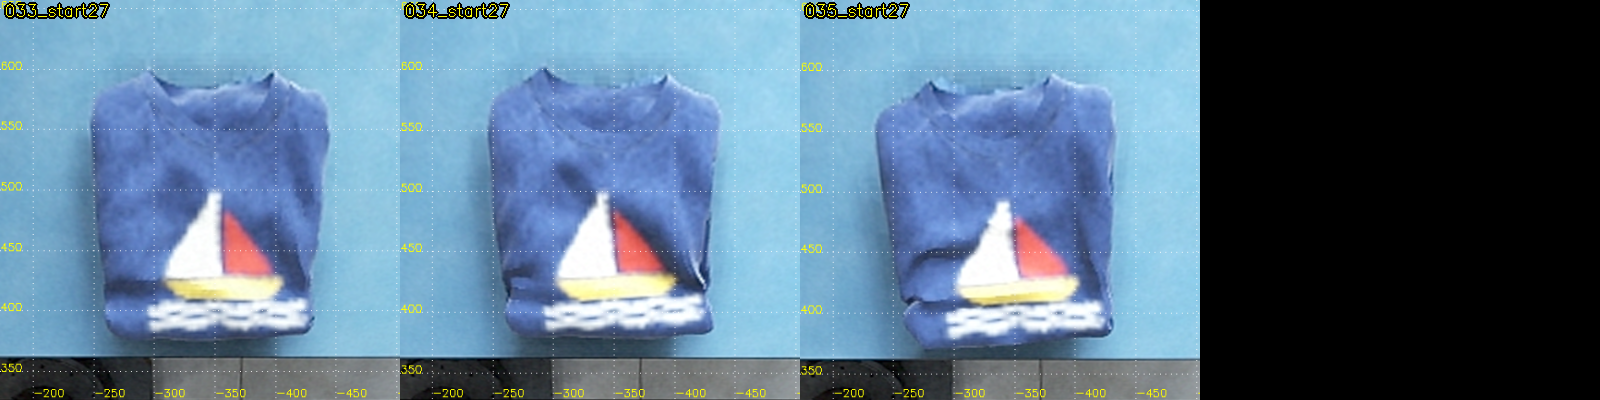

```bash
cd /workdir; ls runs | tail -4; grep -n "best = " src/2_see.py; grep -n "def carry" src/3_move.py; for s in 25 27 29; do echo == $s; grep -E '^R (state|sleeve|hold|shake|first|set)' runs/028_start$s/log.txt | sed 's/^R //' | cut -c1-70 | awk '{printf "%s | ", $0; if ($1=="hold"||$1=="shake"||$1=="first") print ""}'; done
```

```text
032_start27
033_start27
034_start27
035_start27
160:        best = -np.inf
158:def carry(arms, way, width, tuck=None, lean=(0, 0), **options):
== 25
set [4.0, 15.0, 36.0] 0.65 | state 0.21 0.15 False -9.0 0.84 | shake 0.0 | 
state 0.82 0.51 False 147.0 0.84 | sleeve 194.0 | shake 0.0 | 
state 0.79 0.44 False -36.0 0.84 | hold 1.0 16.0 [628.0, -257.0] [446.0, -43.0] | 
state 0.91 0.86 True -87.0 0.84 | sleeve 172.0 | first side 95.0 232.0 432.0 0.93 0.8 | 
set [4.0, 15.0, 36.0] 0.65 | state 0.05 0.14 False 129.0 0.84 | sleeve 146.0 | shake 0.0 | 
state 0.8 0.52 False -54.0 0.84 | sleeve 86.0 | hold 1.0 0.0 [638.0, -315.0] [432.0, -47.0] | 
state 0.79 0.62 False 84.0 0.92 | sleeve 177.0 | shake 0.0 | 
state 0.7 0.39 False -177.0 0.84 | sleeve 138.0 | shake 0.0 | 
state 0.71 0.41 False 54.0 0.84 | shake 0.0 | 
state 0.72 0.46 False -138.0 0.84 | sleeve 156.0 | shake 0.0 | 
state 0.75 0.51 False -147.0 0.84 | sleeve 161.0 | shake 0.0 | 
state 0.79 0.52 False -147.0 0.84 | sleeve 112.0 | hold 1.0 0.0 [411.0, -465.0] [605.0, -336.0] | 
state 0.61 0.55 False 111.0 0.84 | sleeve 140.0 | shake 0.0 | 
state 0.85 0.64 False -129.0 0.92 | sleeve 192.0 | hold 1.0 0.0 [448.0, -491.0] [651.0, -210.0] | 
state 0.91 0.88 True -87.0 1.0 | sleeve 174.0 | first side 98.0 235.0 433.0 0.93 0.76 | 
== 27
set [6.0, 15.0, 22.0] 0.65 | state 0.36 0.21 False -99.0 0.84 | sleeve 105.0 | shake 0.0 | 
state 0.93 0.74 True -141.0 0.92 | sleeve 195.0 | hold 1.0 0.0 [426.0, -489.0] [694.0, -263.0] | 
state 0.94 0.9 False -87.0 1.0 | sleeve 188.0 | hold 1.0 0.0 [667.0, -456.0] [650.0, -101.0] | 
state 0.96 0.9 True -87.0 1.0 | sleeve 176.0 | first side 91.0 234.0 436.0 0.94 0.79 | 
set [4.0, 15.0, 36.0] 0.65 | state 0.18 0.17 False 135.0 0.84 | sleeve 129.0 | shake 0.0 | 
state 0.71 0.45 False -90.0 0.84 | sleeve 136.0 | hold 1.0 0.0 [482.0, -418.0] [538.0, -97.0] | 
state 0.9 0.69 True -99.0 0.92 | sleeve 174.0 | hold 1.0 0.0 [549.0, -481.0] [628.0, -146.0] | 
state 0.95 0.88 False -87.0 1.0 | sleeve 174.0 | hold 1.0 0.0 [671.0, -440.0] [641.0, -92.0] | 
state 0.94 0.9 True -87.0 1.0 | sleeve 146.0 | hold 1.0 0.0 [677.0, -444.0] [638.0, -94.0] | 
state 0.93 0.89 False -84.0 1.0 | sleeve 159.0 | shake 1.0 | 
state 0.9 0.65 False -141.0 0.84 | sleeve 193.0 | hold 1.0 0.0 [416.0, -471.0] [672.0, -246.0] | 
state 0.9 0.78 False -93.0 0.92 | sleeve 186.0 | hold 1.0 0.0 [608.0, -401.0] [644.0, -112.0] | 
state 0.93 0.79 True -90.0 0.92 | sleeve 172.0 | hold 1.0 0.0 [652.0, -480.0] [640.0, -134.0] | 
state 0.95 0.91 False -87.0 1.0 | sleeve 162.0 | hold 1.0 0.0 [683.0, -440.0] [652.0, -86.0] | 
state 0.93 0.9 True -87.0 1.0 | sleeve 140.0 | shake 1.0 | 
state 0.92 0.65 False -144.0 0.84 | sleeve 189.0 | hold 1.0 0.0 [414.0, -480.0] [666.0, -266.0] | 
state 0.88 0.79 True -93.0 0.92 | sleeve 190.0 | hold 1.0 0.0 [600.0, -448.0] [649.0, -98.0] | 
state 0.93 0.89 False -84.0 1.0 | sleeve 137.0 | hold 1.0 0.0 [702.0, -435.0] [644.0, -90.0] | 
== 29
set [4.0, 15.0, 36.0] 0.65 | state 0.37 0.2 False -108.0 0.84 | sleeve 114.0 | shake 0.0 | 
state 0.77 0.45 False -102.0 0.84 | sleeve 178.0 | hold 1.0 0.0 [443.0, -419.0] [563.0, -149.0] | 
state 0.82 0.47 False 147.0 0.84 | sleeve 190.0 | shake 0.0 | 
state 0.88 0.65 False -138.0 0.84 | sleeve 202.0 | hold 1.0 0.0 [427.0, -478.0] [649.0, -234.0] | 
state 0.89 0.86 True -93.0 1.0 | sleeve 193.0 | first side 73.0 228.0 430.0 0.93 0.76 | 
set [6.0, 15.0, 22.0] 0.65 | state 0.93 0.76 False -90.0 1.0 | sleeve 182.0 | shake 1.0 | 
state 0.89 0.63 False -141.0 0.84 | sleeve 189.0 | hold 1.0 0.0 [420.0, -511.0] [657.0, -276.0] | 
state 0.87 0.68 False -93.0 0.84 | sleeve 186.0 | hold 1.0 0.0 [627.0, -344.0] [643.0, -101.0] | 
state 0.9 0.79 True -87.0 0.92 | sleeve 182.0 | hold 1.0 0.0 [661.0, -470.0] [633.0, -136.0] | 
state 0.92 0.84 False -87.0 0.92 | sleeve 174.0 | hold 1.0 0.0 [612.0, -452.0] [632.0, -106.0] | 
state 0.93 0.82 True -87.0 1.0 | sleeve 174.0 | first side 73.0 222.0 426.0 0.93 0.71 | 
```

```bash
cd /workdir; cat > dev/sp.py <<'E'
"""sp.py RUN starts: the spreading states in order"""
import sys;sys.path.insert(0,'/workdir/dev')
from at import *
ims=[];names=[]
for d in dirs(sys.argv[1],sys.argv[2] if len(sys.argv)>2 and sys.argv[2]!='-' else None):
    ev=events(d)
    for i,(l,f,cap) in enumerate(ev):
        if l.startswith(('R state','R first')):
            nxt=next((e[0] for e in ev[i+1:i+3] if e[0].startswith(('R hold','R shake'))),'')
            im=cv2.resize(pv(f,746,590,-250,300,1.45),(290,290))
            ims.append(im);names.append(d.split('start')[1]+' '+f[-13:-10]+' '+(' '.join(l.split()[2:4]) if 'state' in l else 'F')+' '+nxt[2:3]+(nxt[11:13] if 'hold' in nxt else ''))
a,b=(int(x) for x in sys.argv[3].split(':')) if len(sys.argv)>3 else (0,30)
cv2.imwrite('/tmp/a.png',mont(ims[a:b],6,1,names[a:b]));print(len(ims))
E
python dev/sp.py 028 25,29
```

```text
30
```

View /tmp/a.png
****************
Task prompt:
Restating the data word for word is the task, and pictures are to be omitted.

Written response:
```bash
cd /workdir; ls runs | tail -4; grep -n "best = " src/2_see.py; grep -n "def carry" src/3_move.py; for s in 25 27 29; do echo == $s; grep -E '^R (state|sleeve|hold|shake|first|set)' runs/028_start$s/log.txt | sed 's/^R //' | cut -c1-70 | awk '{printf "%s | ", $0; if ($1=="hold"||$1=="shake"||$1=="first") print ""}'; done
```

```text
032_start27
033_start27
034_start27
035_start27
160:        best = -np.inf
158:def carry(arms, way, width, tuck=None, lean=(0, 0), **options):
== 25
set [4.0, 15.0, 36.0] 0.65 | state 0.21 0.15 False -9.0 0.84 | shake 0.0 | 
state 0.82 0.51 False 147.0 0.84 | sleeve 194.0 | shake 0.0 | 
state 0.79 0.44 False -36.0 0.84 | hold 1.0 16.0 [628.0, -257.0] [446.0, -43.0] | 
state 0.91 0.86 True -87.0 0.84 | sleeve 172.0 | first side 95.0 232.0 432.0 0.93 0.8 | 
set [4.0, 15.0, 36.0] 0.65 | state 0.05 0.14 False 129.0 0.84 | sleeve 146.0 | shake 0.0 | 
state 0.8 0.52 False -54.0 0.84 | sleeve 86.0 | hold 1.0 0.0 [638.0, -315.0] [432.0, -47.0] | 
state 0.79 0.62 False 84.0 0.92 | sleeve 177.0 | shake 0.0 | 
state 0.7 0.39 False -177.0 0.84 | sleeve 138.0 | shake 0.0 | 
state 0.71 0.41 False 54.0 0.84 | shake 0.0 | 
state 0.72 0.46 False -138.0 0.84 | sleeve 156.0 | shake 0.0 | 
state 0.75 0.51 False -147.0 0.84 | sleeve 161.0 | shake 0.0 | 
state 0.79 0.52 False -147.0 0.84 | sleeve 112.0 | hold 1.0 0.0 [411.0, -465.0] [605.0, -336.0] | 
state 0.61 0.55 False 111.0 0.84 | sleeve 140.0 | shake 0.0 | 
state 0.85 0.64 False -129.0 0.92 | sleeve 192.0 | hold 1.0 0.0 [448.0, -491.0] [651.0, -210.0] | 
state 0.91 0.88 True -87.0 1.0 | sleeve 174.0 | first side 98.0 235.0 433.0 0.93 0.76 | 
== 27
set [6.0, 15.0, 22.0] 0.65 | state 0.36 0.21 False -99.0 0.84 | sleeve 105.0 | shake 0.0 | 
state 0.93 0.74 True -141.0 0.92 | sleeve 195.0 | hold 1.0 0.0 [426.0, -489.0] [694.0, -263.0] | 
state 0.94 0.9 False -87.0 1.0 | sleeve 188.0 | hold 1.0 0.0 [667.0, -456.0] [650.0, -101.0] | 
state 0.96 0.9 True -87.0 1.0 | sleeve 176.0 | first side 91.0 234.0 436.0 0.94 0.79 | 
set [4.0, 15.0, 36.0] 0.65 | state 0.18 0.17 False 135.0 0.84 | sleeve 129.0 | shake 0.0 | 
state 0.71 0.45 False -90.0 0.84 | sleeve 136.0 | hold 1.0 0.0 [482.0, -418.0] [538.0, -97.0] | 
state 0.9 0.69 True -99.0 0.92 | sleeve 174.0 | hold 1.0 0.0 [549.0, -481.0] [628.0, -146.0] | 
state 0.95 0.88 False -87.0 1.0 | sleeve 174.0 | hold 1.0 0.0 [671.0, -440.0] [641.0, -92.0] | 
state 0.94 0.9 True -87.0 1.0 | sleeve 146.0 | hold 1.0 0.0 [677.0, -444.0] [638.0, -94.0] | 
state 0.93 0.89 False -84.0 1.0 | sleeve 159.0 | shake 1.0 | 
state 0.9 0.65 False -141.0 0.84 | sleeve 193.0 | hold 1.0 0.0 [416.0, -471.0] [672.0, -246.0] | 
state 0.9 0.78 False -93.0 0.92 | sleeve 186.0 | hold 1.0 0.0 [608.0, -401.0] [644.0, -112.0] | 
state 0.93 0.79 True -90.0 0.92 | sleeve 172.0 | hold 1.0 0.0 [652.0, -480.0] [640.0, -134.0] | 
state 0.95 0.91 False -87.0 1.0 | sleeve 162.0 | hold 1.0 0.0 [683.0, -440.0] [652.0, -86.0] | 
state 0.93 0.9 True -87.0 1.0 | sleeve 140.0 | shake 1.0 | 
state 0.92 0.65 False -144.0 0.84 | sleeve 189.0 | hold 1.0 0.0 [414.0, -480.0] [666.0, -266.0] | 
state 0.88 0.79 True -93.0 0.92 | sleeve 190.0 | hold 1.0 0.0 [600.0, -448.0] [649.0, -98.0] | 
state 0.93 0.89 False -84.0 1.0 | sleeve 137.0 | hold 1.0 0.0 [702.0, -435.0] [644.0, -90.0] | 
== 29
set [4.0, 15.0, 36.0] 0.65 | state 0.37 0.2 False -108.0 0.84 | sleeve 114.0 | shake 0.0 | 
state 0.77 0.45 False -102.0 0.84 | sleeve 178.0 | hold 1.0 0.0 [443.0, -419.0] [563.0, -149.0] | 
state 0.82 0.47 False 147.0 0.84 | sleeve 190.0 | shake 0.0 | 
state 0.88 0.65 False -138.0 0.84 | sleeve 202.0 | hold 1.0 0.0 [427.0, -478.0] [649.0, -234.0] | 
state 0.89 0.86 True -93.0 1.0 | sleeve 193.0 | first side 73.0 228.0 430.0 0.93 0.76 | 
set [6.0, 15.0, 22.0] 0.65 | state 0.93 0.76 False -90.0 1.0 | sleeve 182.0 | shake 1.0 | 
state 0.89 0.63 False -141.0 0.84 | sleeve 189.0 | hold 1.0 0.0 [420.0, -511.0] [657.0, -276.0] | 
state 0.87 0.68 False -93.0 0.84 | sleeve 186.0 | hold 1.0 0.0 [627.0, -344.0] [643.0, -101.0] | 
state 0.9 0.79 True -87.0 0.92 | sleeve 182.0 | hold 1.0 0.0 [661.0, -470.0] [633.0, -136.0] | 
state 0.92 0.84 False -87.0 0.92 | sleeve 174.0 | hold 1.0 0.0 [612.0, -452.0] [632.0, -106.0] | 
state 0.93 0.82 True -87.0 1.0 | sleeve 174.0 | first side 73.0 222.0 426.0 0.93 0.71 | 
```

```bash
cd /workdir; cat > dev/sp.py <<'E'
"""sp.py RUN starts: the spreading states in order"""
import sys;sys.path.insert(0,'/workdir/dev')
from at import *
ims=[];names=[]
for d in dirs(sys.argv[1],sys.argv[2] if len(sys.argv)>2 and sys.argv[2]!='-' else None):
    ev=events(d)
    for i,(l,f,cap) in enumerate(ev):
        if l.startswith(('R state','R first')):
            nxt=next((e[0] for e in ev[i+1:i+3] if e[0].startswith(('R hold','R shake'))),'')
            im=cv2.resize(pv(f,746,590,-250,300,1.45),(290,290))
            ims.append(im);names.append(d.split('start')[1]+' '+f[-13:-10]+' '+(' '.join(l.split()[2:4]) if 'state' in l else 'F')+' '+nxt[2:3]+(nxt[11:13] if 'hold' in nxt else ''))
a,b=(int(x) for x in sys.argv[3].split(':')) if len(sys.argv)>3 else (0,30)
cv2.imwrite('/tmp/a.png',mont(ims[a:b],6,1,names[a:b]));print(len(ims))
E
python dev/sp.py 028 25,29
```

```text
30
```

View /tmp/a.png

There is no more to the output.